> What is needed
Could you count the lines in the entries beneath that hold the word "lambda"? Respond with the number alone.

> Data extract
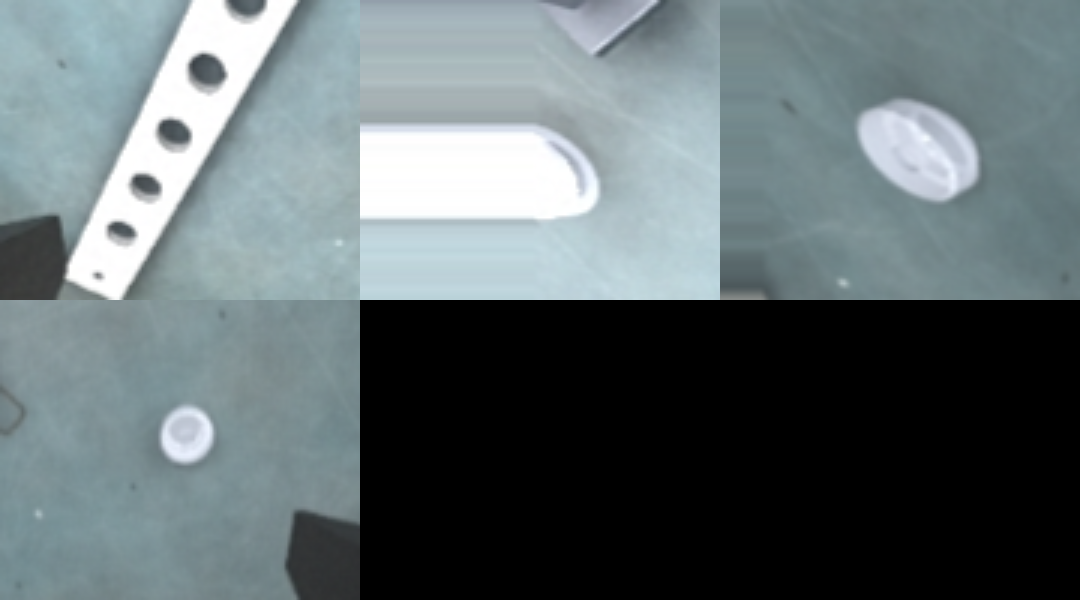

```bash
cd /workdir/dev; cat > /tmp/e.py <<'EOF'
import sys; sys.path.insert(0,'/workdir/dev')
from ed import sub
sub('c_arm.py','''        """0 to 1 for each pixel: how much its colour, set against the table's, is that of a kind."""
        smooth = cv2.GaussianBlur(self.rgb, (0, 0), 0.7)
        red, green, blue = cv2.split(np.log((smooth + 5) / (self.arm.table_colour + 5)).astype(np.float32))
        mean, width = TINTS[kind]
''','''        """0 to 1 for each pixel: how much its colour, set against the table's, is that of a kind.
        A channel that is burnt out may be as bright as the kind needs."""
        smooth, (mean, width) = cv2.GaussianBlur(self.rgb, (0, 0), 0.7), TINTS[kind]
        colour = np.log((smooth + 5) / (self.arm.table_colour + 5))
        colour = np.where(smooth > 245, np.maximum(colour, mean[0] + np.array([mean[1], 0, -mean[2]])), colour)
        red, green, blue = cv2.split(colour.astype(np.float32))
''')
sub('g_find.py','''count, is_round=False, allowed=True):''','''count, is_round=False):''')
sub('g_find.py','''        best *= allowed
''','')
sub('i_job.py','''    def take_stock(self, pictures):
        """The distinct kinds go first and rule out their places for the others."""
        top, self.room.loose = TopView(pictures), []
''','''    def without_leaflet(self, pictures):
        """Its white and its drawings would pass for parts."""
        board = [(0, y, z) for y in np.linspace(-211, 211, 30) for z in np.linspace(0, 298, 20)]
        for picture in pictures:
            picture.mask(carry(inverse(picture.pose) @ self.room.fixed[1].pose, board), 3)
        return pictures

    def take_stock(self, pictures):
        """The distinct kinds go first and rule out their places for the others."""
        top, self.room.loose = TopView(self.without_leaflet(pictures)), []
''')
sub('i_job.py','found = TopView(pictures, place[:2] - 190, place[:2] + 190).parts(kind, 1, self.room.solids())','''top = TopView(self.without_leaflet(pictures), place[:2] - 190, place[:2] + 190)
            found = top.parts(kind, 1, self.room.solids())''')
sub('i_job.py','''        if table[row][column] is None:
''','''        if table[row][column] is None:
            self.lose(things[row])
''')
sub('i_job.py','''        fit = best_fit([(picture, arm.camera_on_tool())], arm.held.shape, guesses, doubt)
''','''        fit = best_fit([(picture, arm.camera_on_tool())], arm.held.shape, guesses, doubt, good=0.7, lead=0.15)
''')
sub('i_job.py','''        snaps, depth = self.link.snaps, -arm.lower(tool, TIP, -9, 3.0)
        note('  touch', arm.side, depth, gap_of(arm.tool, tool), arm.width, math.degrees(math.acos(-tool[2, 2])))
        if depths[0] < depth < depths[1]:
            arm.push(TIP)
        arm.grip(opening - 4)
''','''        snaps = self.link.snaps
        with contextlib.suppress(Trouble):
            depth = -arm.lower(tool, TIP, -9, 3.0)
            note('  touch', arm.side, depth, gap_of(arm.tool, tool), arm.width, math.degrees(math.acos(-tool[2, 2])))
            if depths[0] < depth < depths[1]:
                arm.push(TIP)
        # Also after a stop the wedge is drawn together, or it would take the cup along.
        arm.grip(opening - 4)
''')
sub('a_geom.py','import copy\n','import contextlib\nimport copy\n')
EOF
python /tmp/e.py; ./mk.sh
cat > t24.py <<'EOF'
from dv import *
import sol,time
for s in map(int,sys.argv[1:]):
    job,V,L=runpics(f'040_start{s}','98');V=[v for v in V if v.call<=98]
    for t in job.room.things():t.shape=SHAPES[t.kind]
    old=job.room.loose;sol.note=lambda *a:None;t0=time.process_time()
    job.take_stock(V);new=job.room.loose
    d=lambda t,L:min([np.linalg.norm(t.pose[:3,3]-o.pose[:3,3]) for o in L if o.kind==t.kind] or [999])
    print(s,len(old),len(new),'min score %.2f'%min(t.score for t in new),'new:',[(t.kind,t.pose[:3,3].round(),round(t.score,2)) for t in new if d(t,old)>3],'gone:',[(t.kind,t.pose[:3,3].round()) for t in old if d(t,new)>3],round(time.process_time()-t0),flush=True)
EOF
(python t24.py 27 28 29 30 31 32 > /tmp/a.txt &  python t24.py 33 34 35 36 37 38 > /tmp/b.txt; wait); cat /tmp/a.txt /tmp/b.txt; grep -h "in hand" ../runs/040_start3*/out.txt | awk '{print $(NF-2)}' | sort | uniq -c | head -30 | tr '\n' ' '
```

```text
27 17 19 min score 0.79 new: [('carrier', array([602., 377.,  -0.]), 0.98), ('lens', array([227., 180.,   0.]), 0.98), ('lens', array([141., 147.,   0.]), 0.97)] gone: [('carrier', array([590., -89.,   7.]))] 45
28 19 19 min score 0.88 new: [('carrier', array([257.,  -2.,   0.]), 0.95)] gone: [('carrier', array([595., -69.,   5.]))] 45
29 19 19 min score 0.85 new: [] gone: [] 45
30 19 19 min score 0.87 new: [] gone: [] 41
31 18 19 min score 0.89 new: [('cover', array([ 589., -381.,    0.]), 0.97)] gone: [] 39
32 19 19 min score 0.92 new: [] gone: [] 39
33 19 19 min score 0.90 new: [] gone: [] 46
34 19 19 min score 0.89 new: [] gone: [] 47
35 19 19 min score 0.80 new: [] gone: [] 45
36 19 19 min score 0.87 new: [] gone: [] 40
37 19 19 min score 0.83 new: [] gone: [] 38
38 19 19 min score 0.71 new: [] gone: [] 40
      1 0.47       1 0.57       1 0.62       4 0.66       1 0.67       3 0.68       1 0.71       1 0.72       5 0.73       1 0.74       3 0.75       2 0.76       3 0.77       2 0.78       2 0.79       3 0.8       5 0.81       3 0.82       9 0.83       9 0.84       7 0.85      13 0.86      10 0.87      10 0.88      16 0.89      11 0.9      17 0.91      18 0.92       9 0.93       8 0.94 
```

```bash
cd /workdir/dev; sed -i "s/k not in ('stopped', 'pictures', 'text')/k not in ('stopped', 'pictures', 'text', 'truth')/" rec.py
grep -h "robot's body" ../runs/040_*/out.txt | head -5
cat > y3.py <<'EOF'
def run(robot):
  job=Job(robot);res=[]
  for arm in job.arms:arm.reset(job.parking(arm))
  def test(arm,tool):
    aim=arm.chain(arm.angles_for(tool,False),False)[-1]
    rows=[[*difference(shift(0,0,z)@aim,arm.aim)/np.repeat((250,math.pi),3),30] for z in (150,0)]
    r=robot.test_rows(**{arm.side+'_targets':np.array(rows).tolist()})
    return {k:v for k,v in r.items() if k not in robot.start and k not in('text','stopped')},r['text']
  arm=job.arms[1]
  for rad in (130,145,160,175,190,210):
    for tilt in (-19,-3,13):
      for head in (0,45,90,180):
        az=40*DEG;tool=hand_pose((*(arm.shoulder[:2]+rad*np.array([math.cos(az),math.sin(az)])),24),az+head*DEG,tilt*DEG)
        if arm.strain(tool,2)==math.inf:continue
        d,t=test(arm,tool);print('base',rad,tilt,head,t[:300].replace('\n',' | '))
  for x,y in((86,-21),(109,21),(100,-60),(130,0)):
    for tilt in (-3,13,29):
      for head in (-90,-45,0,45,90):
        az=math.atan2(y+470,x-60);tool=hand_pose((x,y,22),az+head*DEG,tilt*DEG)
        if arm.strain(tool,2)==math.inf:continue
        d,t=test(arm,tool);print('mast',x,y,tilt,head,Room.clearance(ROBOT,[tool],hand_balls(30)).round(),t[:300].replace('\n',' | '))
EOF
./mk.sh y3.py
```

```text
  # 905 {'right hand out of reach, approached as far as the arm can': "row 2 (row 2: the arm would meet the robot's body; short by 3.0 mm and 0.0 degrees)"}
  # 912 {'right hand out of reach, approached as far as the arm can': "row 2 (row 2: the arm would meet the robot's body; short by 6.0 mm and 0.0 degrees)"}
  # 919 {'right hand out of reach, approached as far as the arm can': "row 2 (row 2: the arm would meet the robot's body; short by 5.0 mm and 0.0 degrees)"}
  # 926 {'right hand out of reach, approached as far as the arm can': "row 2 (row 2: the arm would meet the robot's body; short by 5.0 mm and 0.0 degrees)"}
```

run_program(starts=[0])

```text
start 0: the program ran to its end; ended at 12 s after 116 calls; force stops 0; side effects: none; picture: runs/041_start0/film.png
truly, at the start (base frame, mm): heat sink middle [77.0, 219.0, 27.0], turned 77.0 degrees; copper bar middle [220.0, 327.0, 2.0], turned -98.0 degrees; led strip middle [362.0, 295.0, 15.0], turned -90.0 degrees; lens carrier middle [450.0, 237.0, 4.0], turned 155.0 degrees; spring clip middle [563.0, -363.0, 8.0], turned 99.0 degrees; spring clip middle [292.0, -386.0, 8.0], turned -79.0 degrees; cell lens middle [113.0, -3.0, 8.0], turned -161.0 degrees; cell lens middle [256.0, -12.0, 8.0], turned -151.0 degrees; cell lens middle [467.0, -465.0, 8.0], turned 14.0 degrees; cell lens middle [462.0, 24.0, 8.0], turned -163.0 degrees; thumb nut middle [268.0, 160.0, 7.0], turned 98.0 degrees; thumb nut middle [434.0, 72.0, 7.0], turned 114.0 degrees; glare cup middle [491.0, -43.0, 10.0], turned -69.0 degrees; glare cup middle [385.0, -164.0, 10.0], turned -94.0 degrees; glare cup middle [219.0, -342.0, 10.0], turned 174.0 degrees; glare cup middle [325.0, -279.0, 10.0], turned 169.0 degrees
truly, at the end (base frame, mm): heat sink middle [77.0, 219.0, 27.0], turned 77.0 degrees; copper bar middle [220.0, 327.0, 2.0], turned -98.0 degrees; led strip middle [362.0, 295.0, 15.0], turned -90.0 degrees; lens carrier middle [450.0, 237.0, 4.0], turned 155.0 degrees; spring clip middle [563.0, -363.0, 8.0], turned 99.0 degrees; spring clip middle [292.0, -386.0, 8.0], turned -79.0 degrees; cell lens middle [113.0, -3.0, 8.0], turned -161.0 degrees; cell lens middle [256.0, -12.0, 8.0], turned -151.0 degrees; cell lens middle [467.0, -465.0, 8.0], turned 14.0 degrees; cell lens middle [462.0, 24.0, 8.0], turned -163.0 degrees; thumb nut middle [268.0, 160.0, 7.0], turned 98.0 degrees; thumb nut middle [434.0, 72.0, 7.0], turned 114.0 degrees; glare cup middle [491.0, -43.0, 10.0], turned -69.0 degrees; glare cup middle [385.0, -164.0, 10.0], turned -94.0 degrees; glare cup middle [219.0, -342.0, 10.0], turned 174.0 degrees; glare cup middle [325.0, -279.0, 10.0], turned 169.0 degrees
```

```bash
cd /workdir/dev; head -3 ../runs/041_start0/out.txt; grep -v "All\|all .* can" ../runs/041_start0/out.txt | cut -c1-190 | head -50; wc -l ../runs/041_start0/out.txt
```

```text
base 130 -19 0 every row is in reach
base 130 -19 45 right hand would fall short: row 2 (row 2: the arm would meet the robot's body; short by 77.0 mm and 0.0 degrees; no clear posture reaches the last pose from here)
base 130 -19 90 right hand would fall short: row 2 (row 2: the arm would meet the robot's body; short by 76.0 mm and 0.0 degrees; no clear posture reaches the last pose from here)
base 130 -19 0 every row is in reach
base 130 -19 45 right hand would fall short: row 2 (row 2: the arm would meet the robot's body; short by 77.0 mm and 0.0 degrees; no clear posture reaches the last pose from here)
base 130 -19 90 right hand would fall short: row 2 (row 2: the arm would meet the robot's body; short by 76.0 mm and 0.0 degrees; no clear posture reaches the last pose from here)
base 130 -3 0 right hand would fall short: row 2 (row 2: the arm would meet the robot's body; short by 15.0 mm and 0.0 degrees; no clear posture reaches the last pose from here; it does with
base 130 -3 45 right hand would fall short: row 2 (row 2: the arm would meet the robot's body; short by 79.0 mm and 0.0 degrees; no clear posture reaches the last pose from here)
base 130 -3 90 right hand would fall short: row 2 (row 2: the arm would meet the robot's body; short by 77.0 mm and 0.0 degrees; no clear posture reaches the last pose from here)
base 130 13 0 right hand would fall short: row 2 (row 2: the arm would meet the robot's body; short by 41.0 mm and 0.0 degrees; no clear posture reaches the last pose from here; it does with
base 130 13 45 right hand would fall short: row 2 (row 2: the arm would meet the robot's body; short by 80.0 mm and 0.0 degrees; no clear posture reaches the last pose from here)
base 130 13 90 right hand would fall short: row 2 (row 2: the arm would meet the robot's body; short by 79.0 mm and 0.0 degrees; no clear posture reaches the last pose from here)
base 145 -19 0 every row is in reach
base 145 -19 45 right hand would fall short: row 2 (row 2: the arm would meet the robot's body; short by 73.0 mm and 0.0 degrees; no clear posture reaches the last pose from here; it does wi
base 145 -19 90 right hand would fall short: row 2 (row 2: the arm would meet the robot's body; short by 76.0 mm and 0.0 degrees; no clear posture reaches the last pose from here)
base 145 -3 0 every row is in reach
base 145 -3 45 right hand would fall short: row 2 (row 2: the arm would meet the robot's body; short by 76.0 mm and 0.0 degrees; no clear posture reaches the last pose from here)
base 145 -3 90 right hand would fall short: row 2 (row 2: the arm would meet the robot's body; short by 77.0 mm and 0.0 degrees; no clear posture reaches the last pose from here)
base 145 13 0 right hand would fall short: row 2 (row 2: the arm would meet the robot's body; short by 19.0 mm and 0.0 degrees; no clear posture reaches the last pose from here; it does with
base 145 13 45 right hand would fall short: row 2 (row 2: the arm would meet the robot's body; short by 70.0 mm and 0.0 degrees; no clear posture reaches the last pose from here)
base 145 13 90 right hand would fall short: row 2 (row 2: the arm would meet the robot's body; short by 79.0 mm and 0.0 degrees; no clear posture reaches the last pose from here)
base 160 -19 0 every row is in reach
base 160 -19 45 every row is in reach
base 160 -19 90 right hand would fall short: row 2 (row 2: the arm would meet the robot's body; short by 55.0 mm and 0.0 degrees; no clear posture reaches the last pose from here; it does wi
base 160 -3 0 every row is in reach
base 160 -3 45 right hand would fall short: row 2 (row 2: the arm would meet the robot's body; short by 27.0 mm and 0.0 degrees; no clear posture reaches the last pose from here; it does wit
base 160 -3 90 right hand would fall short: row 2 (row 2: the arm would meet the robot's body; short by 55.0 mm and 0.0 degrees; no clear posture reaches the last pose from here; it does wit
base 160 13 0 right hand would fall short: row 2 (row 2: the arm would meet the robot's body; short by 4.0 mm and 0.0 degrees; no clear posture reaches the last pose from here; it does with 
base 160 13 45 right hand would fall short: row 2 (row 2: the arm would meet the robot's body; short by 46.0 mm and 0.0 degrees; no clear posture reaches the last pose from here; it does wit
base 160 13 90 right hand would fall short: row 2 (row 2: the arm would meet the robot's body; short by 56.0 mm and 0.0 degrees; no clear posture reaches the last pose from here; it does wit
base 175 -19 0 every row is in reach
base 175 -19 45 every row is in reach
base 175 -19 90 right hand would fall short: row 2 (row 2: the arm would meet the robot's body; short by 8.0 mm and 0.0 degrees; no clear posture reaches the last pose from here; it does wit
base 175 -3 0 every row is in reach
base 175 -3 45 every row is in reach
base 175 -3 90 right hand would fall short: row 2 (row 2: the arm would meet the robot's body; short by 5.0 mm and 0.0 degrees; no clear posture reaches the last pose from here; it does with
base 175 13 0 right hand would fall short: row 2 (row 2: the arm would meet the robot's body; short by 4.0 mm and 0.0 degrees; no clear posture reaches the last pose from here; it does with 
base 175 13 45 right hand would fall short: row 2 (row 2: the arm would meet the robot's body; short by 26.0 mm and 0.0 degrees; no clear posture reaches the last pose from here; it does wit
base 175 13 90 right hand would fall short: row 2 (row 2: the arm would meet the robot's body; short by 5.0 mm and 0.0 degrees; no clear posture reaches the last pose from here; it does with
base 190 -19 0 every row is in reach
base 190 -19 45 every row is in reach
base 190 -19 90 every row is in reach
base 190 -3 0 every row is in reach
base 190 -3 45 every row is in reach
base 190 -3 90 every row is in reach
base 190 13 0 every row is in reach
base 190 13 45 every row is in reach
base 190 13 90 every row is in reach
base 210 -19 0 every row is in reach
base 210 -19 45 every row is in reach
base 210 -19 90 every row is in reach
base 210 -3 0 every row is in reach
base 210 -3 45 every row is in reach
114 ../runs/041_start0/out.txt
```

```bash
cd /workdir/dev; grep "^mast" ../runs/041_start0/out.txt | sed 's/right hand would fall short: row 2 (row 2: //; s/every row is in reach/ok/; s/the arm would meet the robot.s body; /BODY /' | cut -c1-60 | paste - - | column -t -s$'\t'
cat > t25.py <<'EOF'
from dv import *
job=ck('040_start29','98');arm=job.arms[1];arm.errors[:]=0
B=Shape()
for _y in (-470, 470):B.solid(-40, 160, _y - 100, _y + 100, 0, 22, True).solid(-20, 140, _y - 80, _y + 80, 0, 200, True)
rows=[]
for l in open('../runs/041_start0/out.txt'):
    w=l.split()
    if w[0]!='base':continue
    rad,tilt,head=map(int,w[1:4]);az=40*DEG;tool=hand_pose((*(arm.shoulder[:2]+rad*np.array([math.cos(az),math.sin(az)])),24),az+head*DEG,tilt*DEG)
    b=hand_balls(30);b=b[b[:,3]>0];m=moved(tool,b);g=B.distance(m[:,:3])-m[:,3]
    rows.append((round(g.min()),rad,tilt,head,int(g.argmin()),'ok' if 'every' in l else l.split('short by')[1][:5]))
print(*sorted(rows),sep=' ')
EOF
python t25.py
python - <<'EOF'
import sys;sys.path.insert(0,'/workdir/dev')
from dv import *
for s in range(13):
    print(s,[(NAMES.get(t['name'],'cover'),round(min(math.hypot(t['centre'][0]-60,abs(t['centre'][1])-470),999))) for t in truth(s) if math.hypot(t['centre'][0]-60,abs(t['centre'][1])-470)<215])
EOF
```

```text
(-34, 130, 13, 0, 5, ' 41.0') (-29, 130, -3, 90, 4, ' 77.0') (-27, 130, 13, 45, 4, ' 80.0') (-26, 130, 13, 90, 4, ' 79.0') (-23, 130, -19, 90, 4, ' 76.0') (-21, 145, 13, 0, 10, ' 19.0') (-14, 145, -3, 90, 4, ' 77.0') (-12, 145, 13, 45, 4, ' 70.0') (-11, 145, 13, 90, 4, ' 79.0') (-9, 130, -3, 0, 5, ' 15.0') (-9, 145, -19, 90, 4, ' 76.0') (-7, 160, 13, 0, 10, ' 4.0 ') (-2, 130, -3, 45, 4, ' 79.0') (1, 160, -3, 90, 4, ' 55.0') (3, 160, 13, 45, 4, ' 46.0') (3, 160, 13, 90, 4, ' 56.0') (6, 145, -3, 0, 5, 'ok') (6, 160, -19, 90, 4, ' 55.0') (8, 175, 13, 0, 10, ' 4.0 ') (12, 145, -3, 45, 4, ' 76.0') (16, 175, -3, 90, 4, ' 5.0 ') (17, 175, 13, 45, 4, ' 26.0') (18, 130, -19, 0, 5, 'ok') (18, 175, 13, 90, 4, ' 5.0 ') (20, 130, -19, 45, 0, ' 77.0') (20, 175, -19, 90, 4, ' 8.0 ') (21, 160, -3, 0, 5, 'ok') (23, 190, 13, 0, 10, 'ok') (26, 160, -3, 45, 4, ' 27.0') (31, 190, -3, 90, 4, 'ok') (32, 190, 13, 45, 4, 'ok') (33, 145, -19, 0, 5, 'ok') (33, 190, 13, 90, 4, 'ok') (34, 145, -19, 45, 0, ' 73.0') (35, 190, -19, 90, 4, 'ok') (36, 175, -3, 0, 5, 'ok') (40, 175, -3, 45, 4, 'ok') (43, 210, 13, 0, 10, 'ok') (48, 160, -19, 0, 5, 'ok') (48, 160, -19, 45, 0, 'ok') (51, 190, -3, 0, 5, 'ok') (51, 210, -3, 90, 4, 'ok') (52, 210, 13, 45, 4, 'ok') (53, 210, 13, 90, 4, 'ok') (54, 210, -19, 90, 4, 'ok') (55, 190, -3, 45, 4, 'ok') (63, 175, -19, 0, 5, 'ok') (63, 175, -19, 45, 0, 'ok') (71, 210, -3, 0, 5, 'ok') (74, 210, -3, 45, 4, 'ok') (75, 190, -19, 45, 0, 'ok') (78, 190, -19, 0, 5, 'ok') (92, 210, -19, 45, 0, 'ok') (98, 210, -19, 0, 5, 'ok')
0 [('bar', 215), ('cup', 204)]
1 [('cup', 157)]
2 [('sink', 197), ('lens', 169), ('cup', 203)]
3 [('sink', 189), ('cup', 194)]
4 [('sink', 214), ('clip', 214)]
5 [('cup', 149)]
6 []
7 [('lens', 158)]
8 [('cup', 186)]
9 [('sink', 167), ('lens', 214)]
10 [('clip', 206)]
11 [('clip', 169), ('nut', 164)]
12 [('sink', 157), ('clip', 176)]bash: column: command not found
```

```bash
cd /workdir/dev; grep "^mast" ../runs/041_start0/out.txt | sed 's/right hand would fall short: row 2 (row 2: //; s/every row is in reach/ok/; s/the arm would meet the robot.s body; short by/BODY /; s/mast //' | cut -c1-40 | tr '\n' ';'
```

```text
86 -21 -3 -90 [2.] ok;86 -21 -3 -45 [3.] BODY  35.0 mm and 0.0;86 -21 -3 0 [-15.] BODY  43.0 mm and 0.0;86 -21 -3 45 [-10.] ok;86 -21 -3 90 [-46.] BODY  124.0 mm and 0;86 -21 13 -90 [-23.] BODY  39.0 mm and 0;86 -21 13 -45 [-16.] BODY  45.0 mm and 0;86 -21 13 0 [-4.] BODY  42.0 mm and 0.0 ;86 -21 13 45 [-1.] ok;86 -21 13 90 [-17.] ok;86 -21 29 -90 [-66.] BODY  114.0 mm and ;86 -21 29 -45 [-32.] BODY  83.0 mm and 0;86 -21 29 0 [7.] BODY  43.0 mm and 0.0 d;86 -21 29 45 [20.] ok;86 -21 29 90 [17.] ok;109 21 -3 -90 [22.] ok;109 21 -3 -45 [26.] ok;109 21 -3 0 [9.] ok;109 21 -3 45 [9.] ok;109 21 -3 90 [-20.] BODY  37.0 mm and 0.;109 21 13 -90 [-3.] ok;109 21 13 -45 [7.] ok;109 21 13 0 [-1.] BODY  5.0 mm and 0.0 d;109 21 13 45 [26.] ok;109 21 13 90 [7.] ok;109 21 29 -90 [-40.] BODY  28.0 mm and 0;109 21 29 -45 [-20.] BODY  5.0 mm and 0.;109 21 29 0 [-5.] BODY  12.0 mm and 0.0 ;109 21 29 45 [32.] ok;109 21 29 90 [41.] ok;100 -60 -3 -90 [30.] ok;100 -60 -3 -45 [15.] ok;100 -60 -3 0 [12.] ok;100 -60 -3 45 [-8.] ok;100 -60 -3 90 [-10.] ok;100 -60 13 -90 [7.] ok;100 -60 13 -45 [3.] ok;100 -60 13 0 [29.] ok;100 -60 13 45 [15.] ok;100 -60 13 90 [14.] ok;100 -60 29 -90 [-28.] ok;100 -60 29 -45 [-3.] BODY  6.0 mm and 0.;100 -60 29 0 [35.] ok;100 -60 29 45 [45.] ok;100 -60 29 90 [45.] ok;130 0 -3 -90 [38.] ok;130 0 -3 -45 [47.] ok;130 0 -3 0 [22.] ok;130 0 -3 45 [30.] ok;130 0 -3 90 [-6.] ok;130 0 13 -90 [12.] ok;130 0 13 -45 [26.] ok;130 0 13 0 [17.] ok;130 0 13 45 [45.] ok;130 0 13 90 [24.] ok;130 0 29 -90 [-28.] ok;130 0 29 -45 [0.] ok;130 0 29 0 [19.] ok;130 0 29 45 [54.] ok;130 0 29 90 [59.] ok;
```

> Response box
2